Triage-Lavoir de Péronnes (/fr/) is a former coal washing facility that was built with the help of the Marshall Plan in 1954. It was built for the demand of the coal industry to process the coal coming from the mines of Péronnes, Ressaix and Trivières. It was capable processing over 3,000 tons of coal daily. In 1969 the nearby coal mines in Saint-Albert and Sint-Margriete were closed, which caused Triage-Lavoir to become useless, and it was closed down after only 15 years of active operation. Immediately after closing the facility, all the machines and equipment were removed and the facility stayed abandoned for over 3 decades.

The building was under threat of demolition in 2000 but on May 15, 2003, it was classified as a monument to be saved.

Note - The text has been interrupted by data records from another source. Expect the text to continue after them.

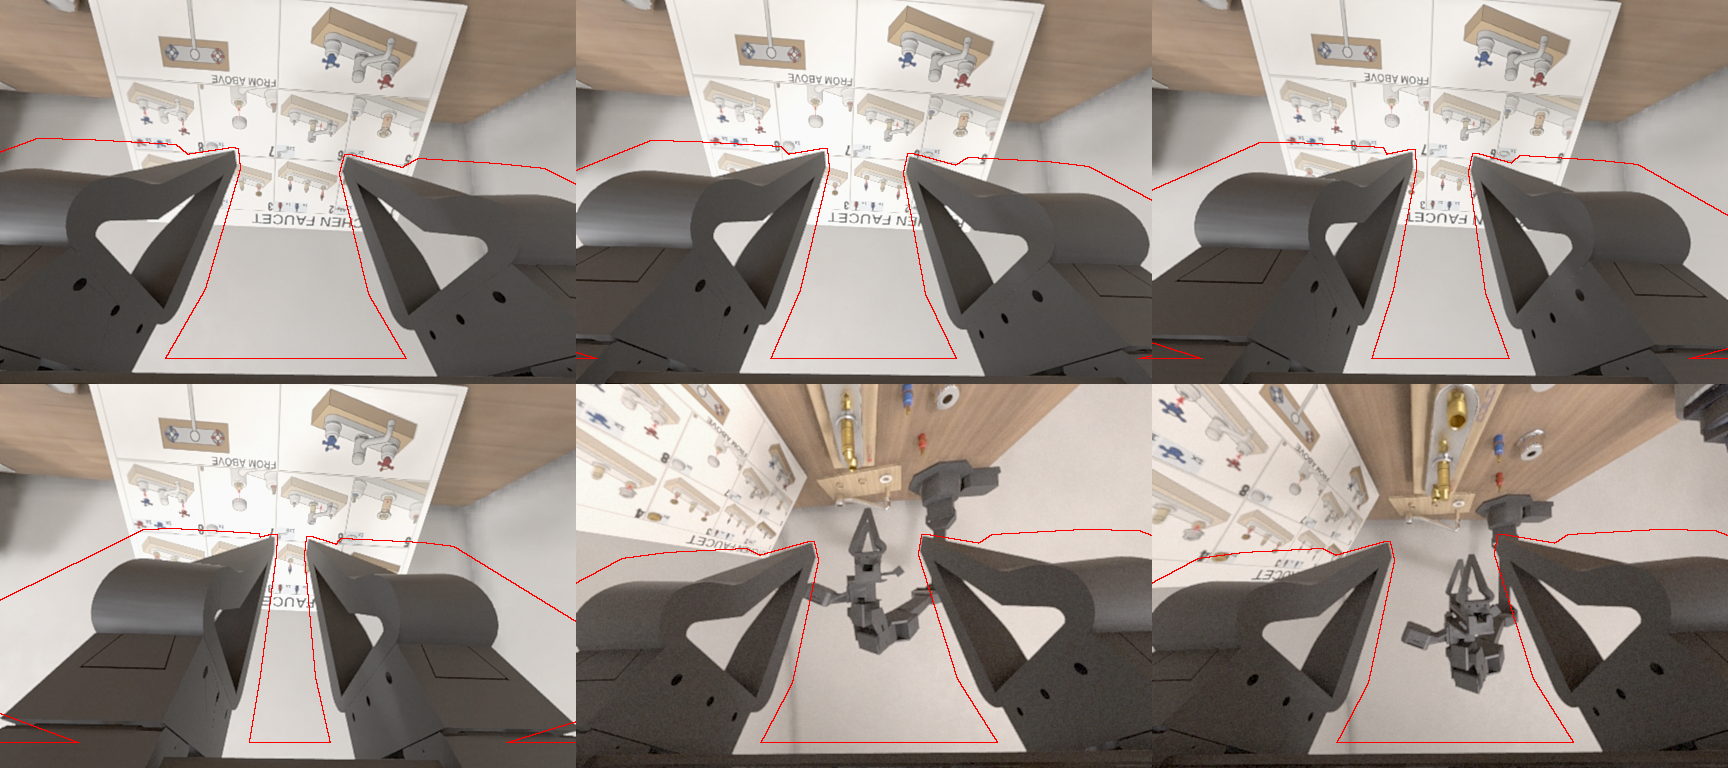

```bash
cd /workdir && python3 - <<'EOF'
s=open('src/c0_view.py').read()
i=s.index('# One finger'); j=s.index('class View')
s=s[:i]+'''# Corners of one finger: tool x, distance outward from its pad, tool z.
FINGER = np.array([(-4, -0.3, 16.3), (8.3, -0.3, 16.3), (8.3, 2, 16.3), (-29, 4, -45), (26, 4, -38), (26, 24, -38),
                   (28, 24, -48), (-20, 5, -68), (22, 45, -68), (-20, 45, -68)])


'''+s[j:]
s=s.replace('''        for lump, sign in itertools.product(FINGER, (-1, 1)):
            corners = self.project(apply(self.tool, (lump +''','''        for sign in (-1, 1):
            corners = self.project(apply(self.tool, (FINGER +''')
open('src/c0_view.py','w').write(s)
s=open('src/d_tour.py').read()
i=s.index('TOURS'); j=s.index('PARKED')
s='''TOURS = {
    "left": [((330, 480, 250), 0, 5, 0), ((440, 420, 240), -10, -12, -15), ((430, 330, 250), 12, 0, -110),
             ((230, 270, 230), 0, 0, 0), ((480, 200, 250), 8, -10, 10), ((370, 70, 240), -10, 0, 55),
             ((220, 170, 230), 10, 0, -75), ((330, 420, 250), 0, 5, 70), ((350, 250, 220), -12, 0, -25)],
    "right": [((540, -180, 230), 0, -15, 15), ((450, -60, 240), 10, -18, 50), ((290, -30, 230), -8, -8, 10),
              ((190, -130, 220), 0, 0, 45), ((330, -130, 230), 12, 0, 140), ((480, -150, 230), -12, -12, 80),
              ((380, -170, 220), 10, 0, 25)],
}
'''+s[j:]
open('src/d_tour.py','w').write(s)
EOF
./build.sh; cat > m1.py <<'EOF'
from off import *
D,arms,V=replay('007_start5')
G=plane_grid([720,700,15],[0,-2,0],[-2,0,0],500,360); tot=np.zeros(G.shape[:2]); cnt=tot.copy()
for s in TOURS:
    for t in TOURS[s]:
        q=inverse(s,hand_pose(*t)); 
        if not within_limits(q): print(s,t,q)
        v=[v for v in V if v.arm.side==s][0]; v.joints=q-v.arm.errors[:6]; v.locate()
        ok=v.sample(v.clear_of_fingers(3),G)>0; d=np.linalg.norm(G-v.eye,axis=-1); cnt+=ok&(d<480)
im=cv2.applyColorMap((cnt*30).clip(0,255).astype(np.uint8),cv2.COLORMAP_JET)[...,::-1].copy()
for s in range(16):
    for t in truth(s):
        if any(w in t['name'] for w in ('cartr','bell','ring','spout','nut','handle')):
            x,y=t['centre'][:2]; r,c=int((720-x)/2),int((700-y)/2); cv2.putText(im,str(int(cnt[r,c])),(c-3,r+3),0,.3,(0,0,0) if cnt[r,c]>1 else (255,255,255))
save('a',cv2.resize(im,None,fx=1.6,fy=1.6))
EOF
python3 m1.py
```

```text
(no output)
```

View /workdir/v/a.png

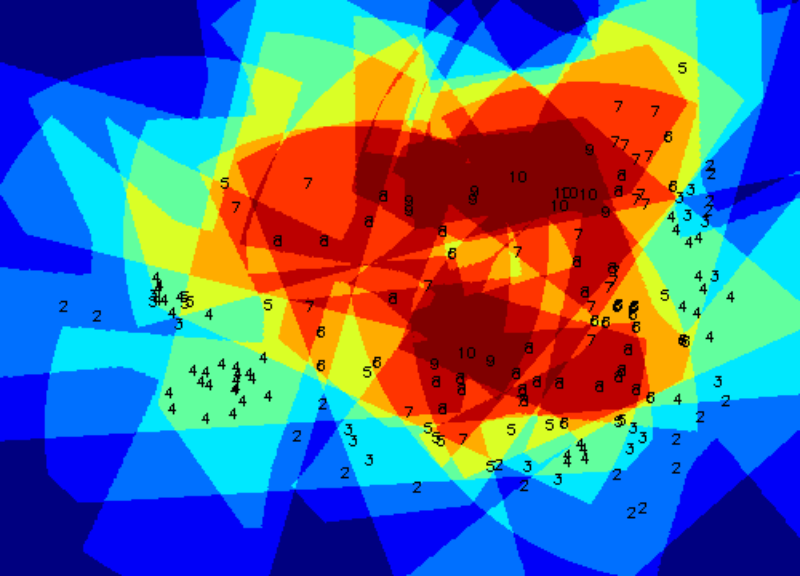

Currently the building is under renovation financed by the European Union and the Walloon Region through the Marshall Plan of Wallonia program. The renovation started in September 2005. The renovation of the exterior of the building was scheduled to be finished by September 2006. The budget for the walls was 2.1 million euros. In spring 2010, the renovation work was still in progress. The exterior and a small fraction of the ground floor has been rebuilt. Certain parts of the old building will be left untouched, other than cleaning and careful restoring, in order to preserve the building's unique architectural elements. Inside the back of the building, half buried in the ground, new storage rooms will be built for the companies to use.

The renovated building is supposed host several organisations, including The General Archives of the Royalty (intermediate centre of archives), Royal Institute of Natural Sciences of Belgium (stores coal and fossil core-samples), the IFAPME (center of professional development: contemporary artwork, design) and some private offices.

== In music ==
- Triage-Lavoir de Péronnes appears on the music video of À contre-courant, of Alizée. The music video was filmed inside the building and shows the two main actors running around in it. Also some exterior scenes were used.